Tuesday, June 11, 2013

Dad

I think about my dad on Father’s Day. He died in 1979. For most of his life, he worked six days a week, ten hours a day, selling men’s shoes. When I was a child, in Houston, he rode a bus to town and home again, leaving the family car for my mother to use. On Sundays, his only day off, he took us to church in the morning, then, after lunch, spent the early afternoon cutting the thick St. Augustine grass with a hand push mower. He finished the job by meticulously, laboriously, edging with a sharpened shovel. Next, he washed and waxed the car, by hand. That done, he made repairs to our house or worked on an ongoing project, like building a brick barbecue pit. He always whistled as he worked, happy to be outside in the sun and fresh air. He claimed it was detoxifying to work up a sweat.
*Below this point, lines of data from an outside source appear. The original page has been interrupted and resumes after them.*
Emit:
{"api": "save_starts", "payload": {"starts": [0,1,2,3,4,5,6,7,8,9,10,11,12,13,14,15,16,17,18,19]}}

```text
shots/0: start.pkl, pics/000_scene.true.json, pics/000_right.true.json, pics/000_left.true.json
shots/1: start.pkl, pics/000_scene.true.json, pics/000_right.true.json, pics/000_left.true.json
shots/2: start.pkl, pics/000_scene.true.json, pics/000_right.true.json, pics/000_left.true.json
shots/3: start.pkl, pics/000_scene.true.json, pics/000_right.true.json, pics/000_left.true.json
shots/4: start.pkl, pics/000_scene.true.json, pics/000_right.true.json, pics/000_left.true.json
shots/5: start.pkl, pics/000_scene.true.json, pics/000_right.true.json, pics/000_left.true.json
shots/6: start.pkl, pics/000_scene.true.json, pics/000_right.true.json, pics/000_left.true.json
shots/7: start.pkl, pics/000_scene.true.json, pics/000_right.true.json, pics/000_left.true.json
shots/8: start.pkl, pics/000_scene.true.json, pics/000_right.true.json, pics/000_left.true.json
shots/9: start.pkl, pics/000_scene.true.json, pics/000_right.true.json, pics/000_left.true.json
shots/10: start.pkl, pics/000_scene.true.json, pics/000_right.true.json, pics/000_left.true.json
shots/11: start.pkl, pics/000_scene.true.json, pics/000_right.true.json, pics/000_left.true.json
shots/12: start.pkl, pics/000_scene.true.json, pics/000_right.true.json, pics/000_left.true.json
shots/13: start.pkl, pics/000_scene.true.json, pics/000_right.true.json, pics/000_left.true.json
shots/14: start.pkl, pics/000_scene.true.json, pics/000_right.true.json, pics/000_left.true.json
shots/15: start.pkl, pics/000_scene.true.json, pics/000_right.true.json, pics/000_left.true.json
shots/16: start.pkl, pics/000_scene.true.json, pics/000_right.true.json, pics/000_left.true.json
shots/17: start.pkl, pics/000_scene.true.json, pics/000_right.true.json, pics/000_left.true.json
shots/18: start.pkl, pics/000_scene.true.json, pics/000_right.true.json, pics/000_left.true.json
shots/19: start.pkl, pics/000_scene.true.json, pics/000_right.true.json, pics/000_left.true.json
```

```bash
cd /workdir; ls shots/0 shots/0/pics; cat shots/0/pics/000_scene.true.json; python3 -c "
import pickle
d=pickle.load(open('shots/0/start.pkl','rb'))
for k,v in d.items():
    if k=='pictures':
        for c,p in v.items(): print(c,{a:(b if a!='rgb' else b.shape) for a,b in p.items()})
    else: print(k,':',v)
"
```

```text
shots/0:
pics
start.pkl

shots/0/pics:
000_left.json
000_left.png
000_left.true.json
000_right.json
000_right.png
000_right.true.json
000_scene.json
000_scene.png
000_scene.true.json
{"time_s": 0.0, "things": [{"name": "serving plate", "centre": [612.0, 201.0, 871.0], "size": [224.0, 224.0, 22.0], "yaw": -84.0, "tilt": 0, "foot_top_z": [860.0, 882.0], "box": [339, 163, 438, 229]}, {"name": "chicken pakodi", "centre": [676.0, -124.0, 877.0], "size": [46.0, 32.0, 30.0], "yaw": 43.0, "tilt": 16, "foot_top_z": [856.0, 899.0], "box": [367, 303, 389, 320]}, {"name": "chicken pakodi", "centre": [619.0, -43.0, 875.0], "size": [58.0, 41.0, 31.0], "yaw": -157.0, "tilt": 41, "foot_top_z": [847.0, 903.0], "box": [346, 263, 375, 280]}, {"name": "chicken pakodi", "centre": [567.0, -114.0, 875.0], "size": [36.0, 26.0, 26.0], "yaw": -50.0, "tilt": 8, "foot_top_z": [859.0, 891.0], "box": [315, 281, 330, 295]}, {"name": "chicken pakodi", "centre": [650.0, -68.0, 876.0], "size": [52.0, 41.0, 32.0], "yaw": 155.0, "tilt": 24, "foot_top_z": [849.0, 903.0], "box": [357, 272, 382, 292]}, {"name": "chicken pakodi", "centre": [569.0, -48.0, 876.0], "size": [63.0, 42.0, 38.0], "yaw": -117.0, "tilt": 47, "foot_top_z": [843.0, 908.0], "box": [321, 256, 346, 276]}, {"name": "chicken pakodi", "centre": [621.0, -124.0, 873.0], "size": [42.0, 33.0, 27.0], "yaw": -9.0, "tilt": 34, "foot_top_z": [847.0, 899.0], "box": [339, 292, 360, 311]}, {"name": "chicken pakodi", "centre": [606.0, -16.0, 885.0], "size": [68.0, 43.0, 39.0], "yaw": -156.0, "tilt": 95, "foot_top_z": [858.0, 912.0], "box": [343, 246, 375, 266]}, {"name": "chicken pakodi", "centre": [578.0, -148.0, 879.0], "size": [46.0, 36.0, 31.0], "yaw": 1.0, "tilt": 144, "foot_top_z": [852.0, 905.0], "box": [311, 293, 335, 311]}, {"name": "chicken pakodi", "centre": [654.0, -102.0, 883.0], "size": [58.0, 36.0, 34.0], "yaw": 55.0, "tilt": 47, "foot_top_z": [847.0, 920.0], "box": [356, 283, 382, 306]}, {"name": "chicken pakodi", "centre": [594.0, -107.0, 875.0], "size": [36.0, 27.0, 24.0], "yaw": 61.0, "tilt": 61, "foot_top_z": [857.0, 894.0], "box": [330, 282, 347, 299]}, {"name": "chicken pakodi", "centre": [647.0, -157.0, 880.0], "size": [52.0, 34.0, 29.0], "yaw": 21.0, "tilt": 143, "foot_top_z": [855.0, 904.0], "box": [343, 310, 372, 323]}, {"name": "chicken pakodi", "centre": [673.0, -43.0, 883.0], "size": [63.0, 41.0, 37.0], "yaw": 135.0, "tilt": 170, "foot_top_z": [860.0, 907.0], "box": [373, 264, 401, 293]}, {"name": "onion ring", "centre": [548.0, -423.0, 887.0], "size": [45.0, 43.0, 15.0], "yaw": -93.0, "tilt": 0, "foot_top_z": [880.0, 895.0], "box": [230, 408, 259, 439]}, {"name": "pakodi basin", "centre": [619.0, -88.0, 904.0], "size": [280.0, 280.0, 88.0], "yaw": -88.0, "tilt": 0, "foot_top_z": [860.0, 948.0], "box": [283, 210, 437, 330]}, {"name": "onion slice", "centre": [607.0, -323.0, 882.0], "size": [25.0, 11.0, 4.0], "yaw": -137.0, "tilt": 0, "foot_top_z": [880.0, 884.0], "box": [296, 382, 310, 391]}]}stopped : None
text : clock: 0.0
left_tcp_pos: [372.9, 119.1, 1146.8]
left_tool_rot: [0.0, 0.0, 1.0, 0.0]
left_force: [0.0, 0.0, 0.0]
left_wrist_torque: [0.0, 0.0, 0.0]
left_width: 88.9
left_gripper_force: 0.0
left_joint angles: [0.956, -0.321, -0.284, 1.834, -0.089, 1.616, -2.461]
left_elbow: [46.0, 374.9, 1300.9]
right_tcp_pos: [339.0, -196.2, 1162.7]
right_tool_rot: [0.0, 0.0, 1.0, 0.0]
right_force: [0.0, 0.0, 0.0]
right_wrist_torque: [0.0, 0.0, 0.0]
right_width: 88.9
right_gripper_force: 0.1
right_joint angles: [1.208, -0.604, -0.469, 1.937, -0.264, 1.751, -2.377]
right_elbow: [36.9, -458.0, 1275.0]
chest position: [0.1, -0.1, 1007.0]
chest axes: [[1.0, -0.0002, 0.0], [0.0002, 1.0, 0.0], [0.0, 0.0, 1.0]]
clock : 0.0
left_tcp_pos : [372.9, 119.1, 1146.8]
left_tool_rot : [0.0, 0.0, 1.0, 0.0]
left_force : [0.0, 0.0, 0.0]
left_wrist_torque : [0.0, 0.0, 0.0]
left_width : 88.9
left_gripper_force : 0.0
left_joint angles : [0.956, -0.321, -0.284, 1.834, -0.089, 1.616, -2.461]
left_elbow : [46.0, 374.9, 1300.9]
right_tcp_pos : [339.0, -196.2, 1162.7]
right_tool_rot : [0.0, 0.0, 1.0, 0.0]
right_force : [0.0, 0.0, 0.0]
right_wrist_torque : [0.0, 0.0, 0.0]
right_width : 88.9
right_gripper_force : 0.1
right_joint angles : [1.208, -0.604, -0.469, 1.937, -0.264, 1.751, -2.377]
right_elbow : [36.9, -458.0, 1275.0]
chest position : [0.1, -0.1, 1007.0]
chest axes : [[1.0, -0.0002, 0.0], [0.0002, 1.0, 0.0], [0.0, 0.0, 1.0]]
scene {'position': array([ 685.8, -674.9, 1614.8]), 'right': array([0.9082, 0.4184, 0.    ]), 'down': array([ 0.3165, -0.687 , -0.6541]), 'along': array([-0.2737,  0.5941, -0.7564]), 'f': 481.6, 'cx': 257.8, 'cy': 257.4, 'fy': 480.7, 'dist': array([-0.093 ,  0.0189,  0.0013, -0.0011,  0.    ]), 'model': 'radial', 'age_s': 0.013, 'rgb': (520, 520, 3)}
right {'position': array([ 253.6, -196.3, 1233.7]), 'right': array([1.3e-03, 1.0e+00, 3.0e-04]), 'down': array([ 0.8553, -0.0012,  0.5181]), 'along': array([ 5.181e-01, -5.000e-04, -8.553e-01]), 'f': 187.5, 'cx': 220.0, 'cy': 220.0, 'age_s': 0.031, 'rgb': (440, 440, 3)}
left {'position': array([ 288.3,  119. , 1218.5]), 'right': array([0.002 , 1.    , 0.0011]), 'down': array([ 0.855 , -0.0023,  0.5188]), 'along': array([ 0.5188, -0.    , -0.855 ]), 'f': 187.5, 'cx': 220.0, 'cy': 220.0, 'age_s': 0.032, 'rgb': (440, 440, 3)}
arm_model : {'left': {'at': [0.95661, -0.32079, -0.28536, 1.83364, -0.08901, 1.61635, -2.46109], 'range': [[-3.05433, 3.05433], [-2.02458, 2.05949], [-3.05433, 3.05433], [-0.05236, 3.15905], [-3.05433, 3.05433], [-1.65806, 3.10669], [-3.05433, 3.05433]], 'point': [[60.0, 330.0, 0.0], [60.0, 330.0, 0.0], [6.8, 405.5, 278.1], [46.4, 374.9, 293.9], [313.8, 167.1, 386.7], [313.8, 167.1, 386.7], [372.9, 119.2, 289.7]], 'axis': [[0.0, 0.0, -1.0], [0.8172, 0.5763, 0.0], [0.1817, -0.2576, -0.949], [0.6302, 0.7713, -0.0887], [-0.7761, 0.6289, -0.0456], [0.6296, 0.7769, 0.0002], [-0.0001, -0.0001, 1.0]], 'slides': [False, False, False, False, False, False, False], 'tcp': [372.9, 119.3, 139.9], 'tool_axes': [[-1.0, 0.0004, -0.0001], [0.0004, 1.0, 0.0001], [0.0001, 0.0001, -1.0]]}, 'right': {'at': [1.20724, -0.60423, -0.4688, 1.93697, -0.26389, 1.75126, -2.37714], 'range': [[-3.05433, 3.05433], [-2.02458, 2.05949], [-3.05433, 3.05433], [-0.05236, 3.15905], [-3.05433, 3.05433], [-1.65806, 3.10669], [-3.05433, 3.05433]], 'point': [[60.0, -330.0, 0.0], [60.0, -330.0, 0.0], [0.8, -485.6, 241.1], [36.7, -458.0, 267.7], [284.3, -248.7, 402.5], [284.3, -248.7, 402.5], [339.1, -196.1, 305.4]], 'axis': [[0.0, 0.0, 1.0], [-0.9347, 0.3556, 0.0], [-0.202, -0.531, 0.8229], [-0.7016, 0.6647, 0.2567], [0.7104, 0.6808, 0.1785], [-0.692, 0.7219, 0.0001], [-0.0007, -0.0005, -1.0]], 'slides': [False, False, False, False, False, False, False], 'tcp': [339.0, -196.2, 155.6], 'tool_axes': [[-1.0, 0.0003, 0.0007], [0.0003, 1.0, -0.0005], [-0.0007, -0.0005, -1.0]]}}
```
I followed him around like a pesky puppy asking questions he always had time to answer. He taught me how to soap a screw so it would slip into dense wood like it was butter. He taught me how to drive a nail, straight and true. There is a tall Texas pine tree in the back yard of my old childhood home forever fortified with pounds of ten penny nails.

When he had completed his tasks, he took a shower, made himself a Tom Collins hi-ball and sat down to enjoy a late afternoon baseball game on TV. His pleasure and sense of self-satisfaction was palpable. Sometimes, at our begging, he would forego the game and take us to Stewart beach, an hour away in Galveston, for a romp in the salty Gulf breakers. Returning home, after dark, sand wedged between our toes and plastered miserably in our swimsuits, we’d all fall out of the car in a mad competitive dash for the one bathroom, leaving him behind to clean up. I have no memories of him complaining about anything, except maybe never being able to find his nails and screws. 

He wasn’t an overtly religious man, but he taught me the Lord’s Prayer. He wasn’t an educated man, but he loved numbers and he insisted that I learn my multiplication tables by heart, and practiced with me after dinner every night until I knew them upside down and backwards. It was his gentle patience and ability to communicate with me within the framework of my learning zone, that made it possible for me to finally understand the complex mysteries of fractions. This was a teaching skill my college-educated fourth grade teacher did not own. Until recently, I have never thought of these memories in the context of time expended. But now I wonder, when did he have time to do all these things? 

There is a lot of discussion, nowadays, about good parenting and what skills, instinctual or acquired, define a good parent. The emphasis primarily centering on time spent with children. Mothers, typically, have always understood the importance of spending time with children and have filled that need naturally. But now modern attitude requires fathers to participate more in the daily care and nurturing of their offspring in an advancing egalitarian effort to “include dad” in the raising of kids. This is good, I agree. Diapering and feeding and bathing does foster a certain amount of bonding. But what about the fundamental significance of good influence? What about the quiet strength and integrity fathers could impart to their children by simply being solid role models? And what makes a good role model? Is it honesty? Is it a strong work ethic? Is it a visible faith in God? All of the above? Yes. But also, I believe it is a genuine interest in, and willingness to meet, the needs of his child, over and above his own needs, beyond his own agendas, physically, emotionally and spiritually. 

If I had to declare who had been my primary care giver, I would have to say it was my mother. If parenting hours determine this and could be charted, I’m sure her time invested in me far exceeded that of my dad’s. However, there is no denying the dynamic influences of my father are forever entrenched in me. You see, ultimately, it wasn’t how much time he had to spend but how he spent it that molded me. And even more importantly, it wasn’t as much about time spent, as it was his forthright example that forged me. Frankly, I doubt he ever diapered me. I don’t recall him doing any maintenance on me at all, not even kissing a boo-boo. But by virtue of his being a selfless, caring man, willing to listen and share, he was a good... no...he was a great father.

How could he have been more than that?

For Christ,
Meema

 (Hebrews 12:9) Furthermore, we had the fathers of our flesh to chasten us, and we gave them reverence: shall we not much rather be in subjection unto the Father of spirits, and live?